Kimberly let out a low breath. "You want to offer the orcs a seat in the Empire?"
"If they fight for me."
She folded her arms. "That's bold."
"It's the only thing that might work."
A long silence stretched between us. Finally, Kimberly nodded. "I can't deny it's smart. But orcs aren't easy allies. They're crafty. Proud. Dangerous."
"I know the stories," I said. "Of raids. Villages burned. Women taken."
"They're more than stories," she said. "You were too young, but I remember. My mother told me what the old campaigns were like. Orcs from the northern ranges used to sack towns and vanish into the mountains. Kill the men, the children. Take the women. That's why we still teach our soldiers to fear them."
"But that was over two hundred years ago. And now they're here. Serving as mercenaries."
Kimberly glanced toward the keep. "It is strange. Orcs taking coin instead of blood."
"That's what convinced me. They've changed. Or at least some have. If Shagrat is any example..." I stopped myself, heat rising in my cheeks.
Kimberly raised a brow. "Shagrat?"
"The captain," I muttered.
"I saw him." She smirked. "Didn't expect him to look like that, did you?"
"No," I admitted.
She studied me for a beat. "You've really thought this through?"
"I have. If we try to stand alone, we'll die. But if I can convince the Orc Council... if I can speak to them directly--"
"They'll want more than coin," Kimberly interrupted. "And land isn't a light offer."
"I know. But I'll give it. If that's what it takes."
Kimberly finally nodded. "Then I'll support you. But be careful, Sophia. Orcs don't play by our rules. And if they see weakness, they'll use it."
I looked out toward the distant hills. "Then I'll make sure they don't."
I found him by the front gates, just beyond the shadow of the outer walls.
Shagrat stood in a half-circle with four other orcs, speaking in their language--low, guttural tones that rumbled like distant thunder. I could not make out a word, but the cadence was precise, almost ceremonial. They spoke with discipline, nodding and gesturing with economy. They did not glance my way, and I did not interrupt. Instead, I stood a few paces off, clasping my hands behind my back, willing myself to patience.
When the conversation ended, two orcs marched off down the outer path and the others faded into the courtyard. Shagrat finally turned to me. His pale eyes caught the light and held mine without hesitation.
"Princess," he said.
"Captain," I replied. "May I have a moment of your time? In private."
He studied me. Then he nodded once, his expression unreadable. "Follow me."
We walked in silence toward one of the side buildings. I recognized it from a quick tour the day before--a storehouse for weapons and spare armor. When Shagrat opened the door, the scent of oiled steel and dust hit me. Racks of spears and swords lined the stone walls. It was not built for conversation. It was a place of war.
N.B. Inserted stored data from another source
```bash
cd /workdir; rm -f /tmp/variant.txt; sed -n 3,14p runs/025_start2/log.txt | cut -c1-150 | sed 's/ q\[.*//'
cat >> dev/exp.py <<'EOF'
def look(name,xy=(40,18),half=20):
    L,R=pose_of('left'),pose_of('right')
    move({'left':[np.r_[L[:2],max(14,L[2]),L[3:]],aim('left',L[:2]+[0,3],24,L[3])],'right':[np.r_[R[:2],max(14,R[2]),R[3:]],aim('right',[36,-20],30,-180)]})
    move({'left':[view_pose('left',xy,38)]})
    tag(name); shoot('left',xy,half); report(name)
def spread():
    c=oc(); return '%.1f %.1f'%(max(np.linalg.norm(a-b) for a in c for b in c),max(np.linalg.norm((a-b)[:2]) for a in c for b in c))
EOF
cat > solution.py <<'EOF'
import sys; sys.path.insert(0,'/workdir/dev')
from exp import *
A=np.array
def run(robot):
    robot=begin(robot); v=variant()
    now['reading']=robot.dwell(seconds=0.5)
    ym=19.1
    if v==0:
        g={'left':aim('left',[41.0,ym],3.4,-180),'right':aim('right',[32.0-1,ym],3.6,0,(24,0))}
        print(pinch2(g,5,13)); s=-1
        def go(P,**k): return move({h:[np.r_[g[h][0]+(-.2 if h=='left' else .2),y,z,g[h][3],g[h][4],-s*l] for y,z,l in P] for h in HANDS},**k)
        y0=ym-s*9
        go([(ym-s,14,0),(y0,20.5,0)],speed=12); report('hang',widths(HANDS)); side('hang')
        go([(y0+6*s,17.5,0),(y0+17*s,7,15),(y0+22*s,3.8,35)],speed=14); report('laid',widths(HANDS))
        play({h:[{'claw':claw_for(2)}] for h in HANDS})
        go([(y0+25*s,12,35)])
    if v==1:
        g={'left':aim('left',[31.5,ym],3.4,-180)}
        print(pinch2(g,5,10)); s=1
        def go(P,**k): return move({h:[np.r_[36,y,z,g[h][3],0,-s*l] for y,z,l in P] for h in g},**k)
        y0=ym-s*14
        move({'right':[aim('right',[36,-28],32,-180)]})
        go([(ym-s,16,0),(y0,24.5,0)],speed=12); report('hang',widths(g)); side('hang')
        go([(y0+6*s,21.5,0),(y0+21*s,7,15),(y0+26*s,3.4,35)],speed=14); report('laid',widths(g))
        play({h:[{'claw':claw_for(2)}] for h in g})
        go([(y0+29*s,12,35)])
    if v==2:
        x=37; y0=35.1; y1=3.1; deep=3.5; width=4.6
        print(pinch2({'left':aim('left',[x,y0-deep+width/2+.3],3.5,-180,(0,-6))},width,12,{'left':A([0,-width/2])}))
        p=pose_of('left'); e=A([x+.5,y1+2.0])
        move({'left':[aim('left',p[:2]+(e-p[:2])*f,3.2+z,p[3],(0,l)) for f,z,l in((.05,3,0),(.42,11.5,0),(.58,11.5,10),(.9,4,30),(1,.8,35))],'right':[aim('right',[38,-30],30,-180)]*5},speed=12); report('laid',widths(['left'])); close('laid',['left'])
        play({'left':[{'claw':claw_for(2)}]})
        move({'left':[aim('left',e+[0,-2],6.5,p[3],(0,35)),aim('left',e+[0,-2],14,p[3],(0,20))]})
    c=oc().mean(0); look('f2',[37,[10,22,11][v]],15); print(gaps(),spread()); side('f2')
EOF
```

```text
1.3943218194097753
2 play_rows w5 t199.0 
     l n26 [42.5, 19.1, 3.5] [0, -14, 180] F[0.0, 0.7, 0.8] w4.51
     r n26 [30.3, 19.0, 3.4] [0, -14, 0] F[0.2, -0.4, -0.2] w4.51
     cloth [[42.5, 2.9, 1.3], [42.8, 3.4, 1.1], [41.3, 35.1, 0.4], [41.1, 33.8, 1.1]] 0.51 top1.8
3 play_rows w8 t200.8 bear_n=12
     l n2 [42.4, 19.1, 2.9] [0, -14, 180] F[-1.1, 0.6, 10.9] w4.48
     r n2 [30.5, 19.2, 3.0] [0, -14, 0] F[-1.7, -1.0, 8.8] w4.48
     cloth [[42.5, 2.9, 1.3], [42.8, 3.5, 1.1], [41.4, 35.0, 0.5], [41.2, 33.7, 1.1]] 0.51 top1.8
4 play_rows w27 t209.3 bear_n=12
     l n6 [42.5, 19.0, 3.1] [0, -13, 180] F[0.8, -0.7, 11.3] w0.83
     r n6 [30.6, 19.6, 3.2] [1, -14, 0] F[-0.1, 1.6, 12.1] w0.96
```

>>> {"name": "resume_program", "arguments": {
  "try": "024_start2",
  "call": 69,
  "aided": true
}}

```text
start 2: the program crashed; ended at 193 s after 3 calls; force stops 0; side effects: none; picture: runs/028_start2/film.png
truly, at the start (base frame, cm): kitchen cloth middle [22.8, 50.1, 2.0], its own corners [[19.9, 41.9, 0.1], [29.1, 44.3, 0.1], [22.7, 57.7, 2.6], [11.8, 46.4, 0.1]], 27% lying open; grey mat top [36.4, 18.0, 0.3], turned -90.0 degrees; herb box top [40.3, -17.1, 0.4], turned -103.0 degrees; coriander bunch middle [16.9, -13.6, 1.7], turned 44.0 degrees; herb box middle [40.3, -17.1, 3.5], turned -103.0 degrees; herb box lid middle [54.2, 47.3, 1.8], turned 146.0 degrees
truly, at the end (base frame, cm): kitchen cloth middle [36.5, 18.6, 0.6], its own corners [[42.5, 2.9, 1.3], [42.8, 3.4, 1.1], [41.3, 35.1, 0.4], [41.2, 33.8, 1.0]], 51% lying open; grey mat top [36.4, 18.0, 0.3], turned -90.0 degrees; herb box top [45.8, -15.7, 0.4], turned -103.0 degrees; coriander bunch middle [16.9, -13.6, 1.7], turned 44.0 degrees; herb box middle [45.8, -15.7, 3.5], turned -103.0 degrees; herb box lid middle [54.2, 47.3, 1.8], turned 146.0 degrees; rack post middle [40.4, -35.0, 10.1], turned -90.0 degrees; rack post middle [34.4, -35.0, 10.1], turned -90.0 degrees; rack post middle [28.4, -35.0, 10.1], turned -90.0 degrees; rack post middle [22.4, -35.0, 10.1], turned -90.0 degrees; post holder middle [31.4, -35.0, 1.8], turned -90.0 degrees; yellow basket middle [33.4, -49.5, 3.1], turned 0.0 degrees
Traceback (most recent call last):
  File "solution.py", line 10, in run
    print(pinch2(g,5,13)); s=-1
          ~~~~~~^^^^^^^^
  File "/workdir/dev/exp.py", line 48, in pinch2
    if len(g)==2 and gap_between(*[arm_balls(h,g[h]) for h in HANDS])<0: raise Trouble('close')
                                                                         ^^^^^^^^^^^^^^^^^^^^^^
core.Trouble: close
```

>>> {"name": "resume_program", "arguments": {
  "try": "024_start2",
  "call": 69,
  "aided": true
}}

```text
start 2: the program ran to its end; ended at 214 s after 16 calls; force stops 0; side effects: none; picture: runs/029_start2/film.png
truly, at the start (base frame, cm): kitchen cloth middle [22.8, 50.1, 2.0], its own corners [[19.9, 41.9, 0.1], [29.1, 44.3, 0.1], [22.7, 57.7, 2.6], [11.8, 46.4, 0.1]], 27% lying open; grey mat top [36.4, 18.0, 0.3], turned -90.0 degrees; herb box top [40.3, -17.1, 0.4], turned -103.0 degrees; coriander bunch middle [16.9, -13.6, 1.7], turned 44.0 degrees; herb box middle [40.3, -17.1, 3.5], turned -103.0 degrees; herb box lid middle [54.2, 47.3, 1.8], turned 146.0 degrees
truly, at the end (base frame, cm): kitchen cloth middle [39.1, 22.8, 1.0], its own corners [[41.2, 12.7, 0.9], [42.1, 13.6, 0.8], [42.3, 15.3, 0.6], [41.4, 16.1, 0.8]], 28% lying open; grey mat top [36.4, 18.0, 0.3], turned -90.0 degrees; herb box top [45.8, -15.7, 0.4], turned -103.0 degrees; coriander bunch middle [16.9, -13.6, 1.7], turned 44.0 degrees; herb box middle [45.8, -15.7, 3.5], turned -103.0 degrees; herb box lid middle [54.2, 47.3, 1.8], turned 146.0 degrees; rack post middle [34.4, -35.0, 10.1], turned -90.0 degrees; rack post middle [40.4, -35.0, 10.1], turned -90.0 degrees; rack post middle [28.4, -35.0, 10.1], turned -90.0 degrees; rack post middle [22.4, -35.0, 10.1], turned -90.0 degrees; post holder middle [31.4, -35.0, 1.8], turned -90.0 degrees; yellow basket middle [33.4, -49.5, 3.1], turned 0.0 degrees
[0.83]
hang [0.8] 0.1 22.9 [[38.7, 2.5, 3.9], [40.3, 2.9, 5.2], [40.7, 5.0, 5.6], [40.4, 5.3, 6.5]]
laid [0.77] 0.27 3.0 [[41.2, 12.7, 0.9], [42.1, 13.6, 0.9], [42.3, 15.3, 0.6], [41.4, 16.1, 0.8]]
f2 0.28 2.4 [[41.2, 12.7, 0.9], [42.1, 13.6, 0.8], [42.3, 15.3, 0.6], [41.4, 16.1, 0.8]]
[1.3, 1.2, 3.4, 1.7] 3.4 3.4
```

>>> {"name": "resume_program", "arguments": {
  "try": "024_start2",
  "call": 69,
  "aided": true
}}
Inside, there was barely enough space to stand comfortably apart. I moved past him and stopped near a crate of arrows, forcing myself to breathe evenly. The door shut behind us with a soft thud, and suddenly I was aware of everything. Of how close he was. Of how the room held the heat of the day. Of his scent--clean leather and something sweet and alien that I could not name. A mixture of polished steel, sweat, and something deeper, older. Not unpleasant. Not at all.
My body reacted before my mind could scold it. My skin prickled, my breath caught, and something low in my belly twisted without warning. I had read of sensations like this in books. I had ignored them. I had trained myself to feel nothing. I was not my father.
I clenched my jaw and shut the door on that thought. I would not unravel. Not here. Not now.